Whitney became aware of Crittenden’s letter to Dickey on October 24. Alarmed at the
damage it could do to Lincoln’s campaign, Whitney left court in Champaign and took the night train to Chicago, where he conferred with Ray and Norman B. Judd on a course of action. They sent an envoy to Kentucky to confer with Crittenden, but the envoy could not find Crittenden in time to counteract
the damage done. Before leaving Champaign, Whitney wrote Crittenden; Crittenden responded
on November 9--the letter referenced by Whitney here as “very illogical and unsatisfactory.”
Allen C. Guelzo, Lincoln and Douglass: The Debates that Defined America (New York: Simon and Schuster, 2008), 273-76; Michael Burlingame, Abraham Lincoln: A Life, 1:456-57, 542-43, 547-48; Henry C. Whitney, Life on the Circuit with Lincoln (Boston: Estes and Lauriat, 1892), 383-85.

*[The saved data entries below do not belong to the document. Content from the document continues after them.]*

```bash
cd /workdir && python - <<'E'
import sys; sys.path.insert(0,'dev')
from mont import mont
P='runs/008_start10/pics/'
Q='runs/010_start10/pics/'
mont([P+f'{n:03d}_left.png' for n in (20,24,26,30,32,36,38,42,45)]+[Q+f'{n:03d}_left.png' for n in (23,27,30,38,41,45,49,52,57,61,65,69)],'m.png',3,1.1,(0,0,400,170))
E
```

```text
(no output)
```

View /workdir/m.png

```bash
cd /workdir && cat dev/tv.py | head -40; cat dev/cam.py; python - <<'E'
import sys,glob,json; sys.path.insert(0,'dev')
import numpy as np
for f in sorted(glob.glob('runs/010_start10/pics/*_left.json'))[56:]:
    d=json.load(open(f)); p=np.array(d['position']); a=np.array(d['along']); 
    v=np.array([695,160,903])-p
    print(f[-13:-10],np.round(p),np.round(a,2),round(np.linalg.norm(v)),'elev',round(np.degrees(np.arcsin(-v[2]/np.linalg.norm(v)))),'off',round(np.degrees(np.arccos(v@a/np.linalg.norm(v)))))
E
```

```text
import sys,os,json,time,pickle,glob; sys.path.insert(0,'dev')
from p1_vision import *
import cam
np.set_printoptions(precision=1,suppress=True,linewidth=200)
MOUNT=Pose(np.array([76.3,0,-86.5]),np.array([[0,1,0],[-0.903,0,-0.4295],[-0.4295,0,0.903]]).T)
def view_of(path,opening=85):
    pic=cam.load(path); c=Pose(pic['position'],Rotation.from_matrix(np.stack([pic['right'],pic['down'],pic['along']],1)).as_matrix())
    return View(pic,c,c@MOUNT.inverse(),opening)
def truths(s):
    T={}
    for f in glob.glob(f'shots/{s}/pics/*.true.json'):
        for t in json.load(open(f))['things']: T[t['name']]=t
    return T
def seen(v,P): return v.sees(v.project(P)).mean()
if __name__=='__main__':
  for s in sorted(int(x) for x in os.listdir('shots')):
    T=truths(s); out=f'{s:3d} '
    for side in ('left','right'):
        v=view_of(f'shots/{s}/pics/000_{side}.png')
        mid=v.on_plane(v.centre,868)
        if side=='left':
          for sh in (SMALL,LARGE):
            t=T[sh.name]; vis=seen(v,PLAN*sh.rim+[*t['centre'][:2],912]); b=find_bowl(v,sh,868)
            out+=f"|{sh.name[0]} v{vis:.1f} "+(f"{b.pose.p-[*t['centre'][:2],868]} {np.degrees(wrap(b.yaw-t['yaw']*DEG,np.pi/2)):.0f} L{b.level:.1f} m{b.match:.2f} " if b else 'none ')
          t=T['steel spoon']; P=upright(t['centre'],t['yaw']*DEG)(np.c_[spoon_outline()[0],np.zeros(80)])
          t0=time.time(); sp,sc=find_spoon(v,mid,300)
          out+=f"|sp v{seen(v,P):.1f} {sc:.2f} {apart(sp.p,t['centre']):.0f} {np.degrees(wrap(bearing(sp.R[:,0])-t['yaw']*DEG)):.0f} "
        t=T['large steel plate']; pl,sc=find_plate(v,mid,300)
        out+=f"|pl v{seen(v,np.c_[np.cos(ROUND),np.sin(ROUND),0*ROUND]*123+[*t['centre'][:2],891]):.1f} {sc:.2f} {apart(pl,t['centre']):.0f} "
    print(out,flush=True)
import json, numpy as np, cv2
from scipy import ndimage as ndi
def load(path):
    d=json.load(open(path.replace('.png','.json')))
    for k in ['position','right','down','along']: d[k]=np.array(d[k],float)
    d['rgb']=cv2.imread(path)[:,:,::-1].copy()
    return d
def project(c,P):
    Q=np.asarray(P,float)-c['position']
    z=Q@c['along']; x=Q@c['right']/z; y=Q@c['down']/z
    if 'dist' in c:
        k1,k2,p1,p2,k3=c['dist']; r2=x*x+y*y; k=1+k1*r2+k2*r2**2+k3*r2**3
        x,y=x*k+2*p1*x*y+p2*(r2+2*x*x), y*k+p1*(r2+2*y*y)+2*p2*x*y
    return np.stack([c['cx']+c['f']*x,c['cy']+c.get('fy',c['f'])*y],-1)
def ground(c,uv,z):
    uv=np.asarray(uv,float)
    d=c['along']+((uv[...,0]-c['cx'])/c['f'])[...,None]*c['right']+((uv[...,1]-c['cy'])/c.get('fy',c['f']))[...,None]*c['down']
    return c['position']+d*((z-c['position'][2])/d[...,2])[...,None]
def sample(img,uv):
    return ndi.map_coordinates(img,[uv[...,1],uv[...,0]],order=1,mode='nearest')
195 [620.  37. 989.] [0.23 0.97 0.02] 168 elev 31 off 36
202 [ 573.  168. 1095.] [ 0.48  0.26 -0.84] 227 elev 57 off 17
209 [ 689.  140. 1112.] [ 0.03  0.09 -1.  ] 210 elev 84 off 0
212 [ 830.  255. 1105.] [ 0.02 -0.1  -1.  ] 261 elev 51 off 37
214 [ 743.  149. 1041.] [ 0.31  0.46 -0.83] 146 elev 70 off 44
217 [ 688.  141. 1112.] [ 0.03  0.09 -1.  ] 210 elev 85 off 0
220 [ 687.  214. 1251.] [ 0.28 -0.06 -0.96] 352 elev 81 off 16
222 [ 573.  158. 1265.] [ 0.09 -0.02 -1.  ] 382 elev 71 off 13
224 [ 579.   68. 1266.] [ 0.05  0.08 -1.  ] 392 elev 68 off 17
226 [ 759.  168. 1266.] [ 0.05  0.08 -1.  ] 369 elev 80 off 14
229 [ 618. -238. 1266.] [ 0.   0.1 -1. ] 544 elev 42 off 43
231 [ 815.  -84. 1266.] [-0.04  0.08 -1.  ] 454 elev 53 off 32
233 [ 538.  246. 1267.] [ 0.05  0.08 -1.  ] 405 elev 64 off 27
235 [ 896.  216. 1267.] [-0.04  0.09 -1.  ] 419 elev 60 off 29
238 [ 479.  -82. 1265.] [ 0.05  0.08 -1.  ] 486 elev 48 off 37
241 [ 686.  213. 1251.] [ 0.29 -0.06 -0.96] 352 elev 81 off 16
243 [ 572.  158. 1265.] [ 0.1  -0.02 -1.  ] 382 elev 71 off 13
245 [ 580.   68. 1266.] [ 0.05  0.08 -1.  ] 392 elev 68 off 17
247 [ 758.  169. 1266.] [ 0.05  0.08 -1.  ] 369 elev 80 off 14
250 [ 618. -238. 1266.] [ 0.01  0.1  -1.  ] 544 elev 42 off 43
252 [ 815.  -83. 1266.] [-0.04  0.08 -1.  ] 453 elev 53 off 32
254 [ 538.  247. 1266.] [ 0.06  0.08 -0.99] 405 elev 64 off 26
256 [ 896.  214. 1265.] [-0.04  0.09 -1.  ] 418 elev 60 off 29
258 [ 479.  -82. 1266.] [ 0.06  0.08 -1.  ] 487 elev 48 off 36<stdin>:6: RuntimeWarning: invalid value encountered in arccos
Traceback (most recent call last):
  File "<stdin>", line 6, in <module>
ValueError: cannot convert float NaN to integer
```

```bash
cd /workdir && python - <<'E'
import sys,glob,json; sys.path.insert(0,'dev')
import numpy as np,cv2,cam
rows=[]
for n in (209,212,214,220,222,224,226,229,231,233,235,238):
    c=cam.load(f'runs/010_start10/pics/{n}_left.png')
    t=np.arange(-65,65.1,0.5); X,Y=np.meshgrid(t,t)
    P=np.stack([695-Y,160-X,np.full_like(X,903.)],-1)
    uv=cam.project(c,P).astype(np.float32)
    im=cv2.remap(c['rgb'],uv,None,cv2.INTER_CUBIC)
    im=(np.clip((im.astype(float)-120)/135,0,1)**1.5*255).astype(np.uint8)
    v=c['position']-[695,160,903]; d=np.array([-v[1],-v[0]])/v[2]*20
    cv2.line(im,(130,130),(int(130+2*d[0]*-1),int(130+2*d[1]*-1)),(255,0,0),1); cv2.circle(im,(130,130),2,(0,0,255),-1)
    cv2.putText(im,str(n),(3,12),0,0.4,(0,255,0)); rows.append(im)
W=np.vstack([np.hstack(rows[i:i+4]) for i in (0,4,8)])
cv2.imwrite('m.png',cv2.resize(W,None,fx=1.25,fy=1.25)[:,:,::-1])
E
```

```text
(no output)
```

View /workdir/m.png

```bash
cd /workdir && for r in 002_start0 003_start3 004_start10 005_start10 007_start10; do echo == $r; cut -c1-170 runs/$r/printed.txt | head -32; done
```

4Abraham Lincoln responded to Whitney on December 25, 1858, confirming that he had received the copies he had
requested.
5Abraham Lincoln was in Springfield in December of 1858 before leaving for Bloomington on December 30. However it is unknown if he met with Whitney during this time.
The Lincoln Log: A Daily Chronology of the Life of Abraham Lincoln, December 1858, https://thelincolnlog.org/Results.aspx?type=CalendarMonth&year=1858&month=12.
Autograph Letter Signed, 2 page(s), Abraham Lincoln Papers, Library of Congress (Washington, DC).